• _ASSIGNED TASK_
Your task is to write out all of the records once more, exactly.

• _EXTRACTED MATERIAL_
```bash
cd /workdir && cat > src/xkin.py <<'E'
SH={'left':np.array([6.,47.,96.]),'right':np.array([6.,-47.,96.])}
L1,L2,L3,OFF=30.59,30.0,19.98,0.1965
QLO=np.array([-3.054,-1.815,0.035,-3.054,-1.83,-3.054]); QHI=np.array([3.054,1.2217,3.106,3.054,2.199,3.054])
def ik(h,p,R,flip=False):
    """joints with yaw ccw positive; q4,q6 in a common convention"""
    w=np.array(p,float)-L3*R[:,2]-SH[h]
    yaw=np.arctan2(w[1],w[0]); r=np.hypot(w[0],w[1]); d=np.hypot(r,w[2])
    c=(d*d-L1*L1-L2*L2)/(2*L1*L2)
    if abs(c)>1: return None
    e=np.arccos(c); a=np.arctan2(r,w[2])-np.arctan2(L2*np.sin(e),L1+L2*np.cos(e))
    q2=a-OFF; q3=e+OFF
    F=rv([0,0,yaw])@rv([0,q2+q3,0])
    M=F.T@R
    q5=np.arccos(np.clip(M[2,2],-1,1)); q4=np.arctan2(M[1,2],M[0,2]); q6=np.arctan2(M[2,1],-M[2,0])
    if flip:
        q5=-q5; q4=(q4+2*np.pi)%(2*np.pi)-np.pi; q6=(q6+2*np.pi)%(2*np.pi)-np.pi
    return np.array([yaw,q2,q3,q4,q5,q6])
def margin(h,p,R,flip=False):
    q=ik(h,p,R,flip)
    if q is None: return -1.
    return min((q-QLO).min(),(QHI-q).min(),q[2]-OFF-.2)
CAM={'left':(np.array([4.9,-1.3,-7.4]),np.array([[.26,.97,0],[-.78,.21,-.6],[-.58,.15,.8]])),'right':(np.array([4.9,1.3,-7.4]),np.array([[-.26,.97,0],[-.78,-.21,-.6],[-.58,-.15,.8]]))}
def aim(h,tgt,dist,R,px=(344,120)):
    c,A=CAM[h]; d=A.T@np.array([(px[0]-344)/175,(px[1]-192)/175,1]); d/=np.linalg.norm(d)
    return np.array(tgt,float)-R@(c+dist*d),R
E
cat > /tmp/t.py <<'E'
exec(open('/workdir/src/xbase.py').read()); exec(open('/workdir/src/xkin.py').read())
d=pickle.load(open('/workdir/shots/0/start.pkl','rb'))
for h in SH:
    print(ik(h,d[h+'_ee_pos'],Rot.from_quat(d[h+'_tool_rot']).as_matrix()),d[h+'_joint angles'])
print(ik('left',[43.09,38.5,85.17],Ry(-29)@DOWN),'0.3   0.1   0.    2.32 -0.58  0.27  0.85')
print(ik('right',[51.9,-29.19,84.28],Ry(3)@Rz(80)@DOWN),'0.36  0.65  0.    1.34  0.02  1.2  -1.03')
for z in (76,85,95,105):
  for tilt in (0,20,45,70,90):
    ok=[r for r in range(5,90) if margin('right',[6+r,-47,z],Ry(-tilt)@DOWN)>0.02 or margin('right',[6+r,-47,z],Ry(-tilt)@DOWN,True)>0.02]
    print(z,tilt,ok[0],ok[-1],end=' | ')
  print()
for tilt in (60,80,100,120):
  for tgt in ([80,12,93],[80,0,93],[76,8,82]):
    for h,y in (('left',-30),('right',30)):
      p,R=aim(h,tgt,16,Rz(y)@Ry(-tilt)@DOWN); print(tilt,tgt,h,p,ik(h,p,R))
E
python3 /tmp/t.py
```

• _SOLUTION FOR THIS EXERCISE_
```bash
cd /workdir && cat > src/xkin.py <<'E'
SH={'left':np.array([6.,47.,96.]),'right':np.array([6.,-47.,96.])}
L1,L2,L3,OFF=30.59,30.0,19.98,0.1965
QLO=np.array([-3.054,-1.815,0.035,-3.054,-1.83,-3.054]); QHI=np.array([3.054,1.2217,3.106,3.054,2.199,3.054])
def ik(h,p,R,flip=False):
    """joints with yaw ccw positive; q4,q6 in a common convention"""
    w=np.array(p,float)-L3*R[:,2]-SH[h]
    yaw=np.arctan2(w[1],w[0]); r=np.hypot(w[0],w[1]); d=np.hypot(r,w[2])
    c=(d*d-L1*L1-L2*L2)/(2*L1*L2)
    if abs(c)>1: return None
    e=np.arccos(c); a=np.arctan2(r,w[2])-np.arctan2(L2*np.sin(e),L1+L2*np.cos(e))
    q2=a-OFF; q3=e+OFF
    F=rv([0,0,yaw])@rv([0,q2+q3,0])
    M=F.T@R
    q5=np.arccos(np.clip(M[2,2],-1,1)); q4=np.arctan2(M[1,2],M[0,2]); q6=np.arctan2(M[2,1],-M[2,0])
    if flip:
        q5=-q5; q4=(q4+2*np.pi)%(2*np.pi)-np.pi; q6=(q6+2*np.pi)%(2*np.pi)-np.pi
    return np.array([yaw,q2,q3,q4,q5,q6])
def margin(h,p,R,flip=False):
    q=ik(h,p,R,flip)
    if q is None: return -1.
    return min((q-QLO).min(),(QHI-q).min(),q[2]-OFF-.2)
CAM={'left':(np.array([4.9,-1.3,-7.4]),np.array([[.26,.97,0],[-.78,.21,-.6],[-.58,.15,.8]])),'right':(np.array([4.9,1.3,-7.4]),np.array([[-.26,.97,0],[-.78,-.21,-.6],[-.58,-.15,.8]]))}
def aim(h,tgt,dist,R,px=(344,120)):
    c,A=CAM[h]; d=A.T@np.array([(px[0]-344)/175,(px[1]-192)/175,1]); d/=np.linalg.norm(d)
    return np.array(tgt,float)-R@(c+dist*d),R
E
cat > /tmp/t.py <<'E'
exec(open('/workdir/src/xbase.py').read()); exec(open('/workdir/src/xkin.py').read())
d=pickle.load(open('/workdir/shots/0/start.pkl','rb'))
for h in SH:
    print(ik(h,d[h+'_ee_pos'],Rot.from_quat(d[h+'_tool_rot']).as_matrix()),d[h+'_joint angles'])
print(ik('left',[43.09,38.5,85.17],Ry(-29)@DOWN),'0.3   0.1   0.    2.32 -0.58  0.27  0.85')
print(ik('right',[51.9,-29.19,84.28],Ry(3)@Rz(80)@DOWN),'0.36  0.65  0.    1.34  0.02  1.2  -1.03')
for z in (76,85,95,105):
  for tilt in (0,20,45,70,90):
    ok=[r for r in range(5,90) if margin('right',[6+r,-47,z],Ry(-tilt)@DOWN)>0.02 or margin('right',[6+r,-47,z],Ry(-tilt)@DOWN,True)>0.02]
    print(z,tilt,ok[0],ok[-1],end=' | ')
  print()
for tilt in (60,80,100,120):
  for tgt in ([80,12,93],[80,0,93],[76,8,82]):
    for h,y in (('left',-30),('right',30)):
      p,R=aim(h,tgt,16,Rz(y)@Ry(-tilt)@DOWN); print(tilt,tgt,h,p,ik(h,p,R))
E
python3 /tmp/t.py
```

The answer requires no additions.